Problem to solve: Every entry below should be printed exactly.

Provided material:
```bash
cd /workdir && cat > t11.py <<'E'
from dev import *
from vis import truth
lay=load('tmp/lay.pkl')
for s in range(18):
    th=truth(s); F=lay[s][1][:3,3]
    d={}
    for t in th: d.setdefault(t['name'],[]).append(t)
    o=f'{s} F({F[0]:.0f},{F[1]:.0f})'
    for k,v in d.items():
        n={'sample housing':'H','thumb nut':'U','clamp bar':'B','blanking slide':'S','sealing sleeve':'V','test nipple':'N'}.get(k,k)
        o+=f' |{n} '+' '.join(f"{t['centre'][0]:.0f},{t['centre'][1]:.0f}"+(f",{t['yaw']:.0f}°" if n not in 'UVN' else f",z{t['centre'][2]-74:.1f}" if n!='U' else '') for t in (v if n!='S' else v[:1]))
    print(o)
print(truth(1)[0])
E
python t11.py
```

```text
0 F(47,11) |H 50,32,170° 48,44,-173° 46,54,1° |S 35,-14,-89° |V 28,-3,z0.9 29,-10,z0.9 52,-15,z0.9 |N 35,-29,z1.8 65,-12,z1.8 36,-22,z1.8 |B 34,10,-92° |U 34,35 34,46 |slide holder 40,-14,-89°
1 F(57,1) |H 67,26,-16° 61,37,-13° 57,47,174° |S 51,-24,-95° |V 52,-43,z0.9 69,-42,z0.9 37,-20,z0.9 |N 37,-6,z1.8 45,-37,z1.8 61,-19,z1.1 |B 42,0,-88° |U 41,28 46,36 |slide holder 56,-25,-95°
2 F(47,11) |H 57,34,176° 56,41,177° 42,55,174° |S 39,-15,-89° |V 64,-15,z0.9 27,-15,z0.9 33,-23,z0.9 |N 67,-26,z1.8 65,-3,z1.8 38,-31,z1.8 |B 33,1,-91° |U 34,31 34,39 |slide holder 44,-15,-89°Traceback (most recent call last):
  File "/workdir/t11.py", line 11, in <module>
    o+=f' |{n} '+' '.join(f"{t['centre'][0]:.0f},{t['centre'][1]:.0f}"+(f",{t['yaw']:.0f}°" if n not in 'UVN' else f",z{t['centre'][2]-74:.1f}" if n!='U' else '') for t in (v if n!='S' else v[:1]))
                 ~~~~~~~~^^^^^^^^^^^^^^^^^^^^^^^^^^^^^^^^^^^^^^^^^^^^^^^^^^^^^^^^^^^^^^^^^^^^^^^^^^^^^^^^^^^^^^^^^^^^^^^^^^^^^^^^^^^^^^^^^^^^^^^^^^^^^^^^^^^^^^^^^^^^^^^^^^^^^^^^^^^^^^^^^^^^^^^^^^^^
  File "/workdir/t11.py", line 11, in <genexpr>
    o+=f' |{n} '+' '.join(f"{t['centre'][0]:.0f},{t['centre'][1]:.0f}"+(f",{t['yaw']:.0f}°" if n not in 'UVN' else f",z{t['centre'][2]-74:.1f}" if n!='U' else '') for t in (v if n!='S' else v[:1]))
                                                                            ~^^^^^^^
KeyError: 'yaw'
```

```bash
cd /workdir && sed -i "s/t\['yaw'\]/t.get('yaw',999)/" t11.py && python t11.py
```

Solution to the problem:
```bash
cd /workdir && cat > t11.py <<'E'
from dev import *
from vis import truth
lay=load('tmp/lay.pkl')
for s in range(18):
    th=truth(s); F=lay[s][1][:3,3]
    d={}
    for t in th: d.setdefault(t['name'],[]).append(t)
    o=f'{s} F({F[0]:.0f},{F[1]:.0f})'
    for k,v in d.items():
        n={'sample housing':'H','thumb nut':'U','clamp bar':'B','blanking slide':'S','sealing sleeve':'V','test nipple':'N'}.get(k,k)
        o+=f' |{n} '+' '.join(f"{t['centre'][0]:.0f},{t['centre'][1]:.0f}"+(f",{t['yaw']:.0f}°" if n not in 'UVN' else f",z{t['centre'][2]-74:.1f}" if n!='U' else '') for t in (v if n!='S' else v[:1]))
    print(o)
print(truth(1)[0])
E
python t11.py
```

```text
0 F(47,11) |H 50,32,170° 48,44,-173° 46,54,1° |S 35,-14,-89° |V 28,-3,z0.9 29,-10,z0.9 52,-15,z0.9 |N 35,-29,z1.8 65,-12,z1.8 36,-22,z1.8 |B 34,10,-92° |U 34,35 34,46 |slide holder 40,-14,-89°
1 F(57,1) |H 67,26,-16° 61,37,-13° 57,47,174° |S 51,-24,-95° |V 52,-43,z0.9 69,-42,z0.9 37,-20,z0.9 |N 37,-6,z1.8 45,-37,z1.8 61,-19,z1.1 |B 42,0,-88° |U 41,28 46,36 |slide holder 56,-25,-95°
2 F(47,11) |H 57,34,176° 56,41,177° 42,55,174° |S 39,-15,-89° |V 64,-15,z0.9 27,-15,z0.9 33,-23,z0.9 |N 67,-26,z1.8 65,-3,z1.8 38,-31,z1.8 |B 33,1,-91° |U 34,31 34,39 |slide holder 44,-15,-89°Traceback (most recent call last):
  File "/workdir/t11.py", line 11, in <module>
    o+=f' |{n} '+' '.join(f"{t['centre'][0]:.0f},{t['centre'][1]:.0f}"+(f",{t['yaw']:.0f}°" if n not in 'UVN' else f",z{t['centre'][2]-74:.1f}" if n!='U' else '') for t in (v if n!='S' else v[:1]))
                 ~~~~~~~~^^^^^^^^^^^^^^^^^^^^^^^^^^^^^^^^^^^^^^^^^^^^^^^^^^^^^^^^^^^^^^^^^^^^^^^^^^^^^^^^^^^^^^^^^^^^^^^^^^^^^^^^^^^^^^^^^^^^^^^^^^^^^^^^^^^^^^^^^^^^^^^^^^^^^^^^^^^^^^^^^^^^^^^^^^^^
  File "/workdir/t11.py", line 11, in <genexpr>
    o+=f' |{n} '+' '.join(f"{t['centre'][0]:.0f},{t['centre'][1]:.0f}"+(f",{t['yaw']:.0f}°" if n not in 'UVN' else f",z{t['centre'][2]-74:.1f}" if n!='U' else '') for t in (v if n!='S' else v[:1]))
                                                                            ~^^^^^^^
KeyError: 'yaw'
```

```bash
cd /workdir && sed -i "s/t\['yaw'\]/t.get('yaw',999)/" t11.py && python t11.py
```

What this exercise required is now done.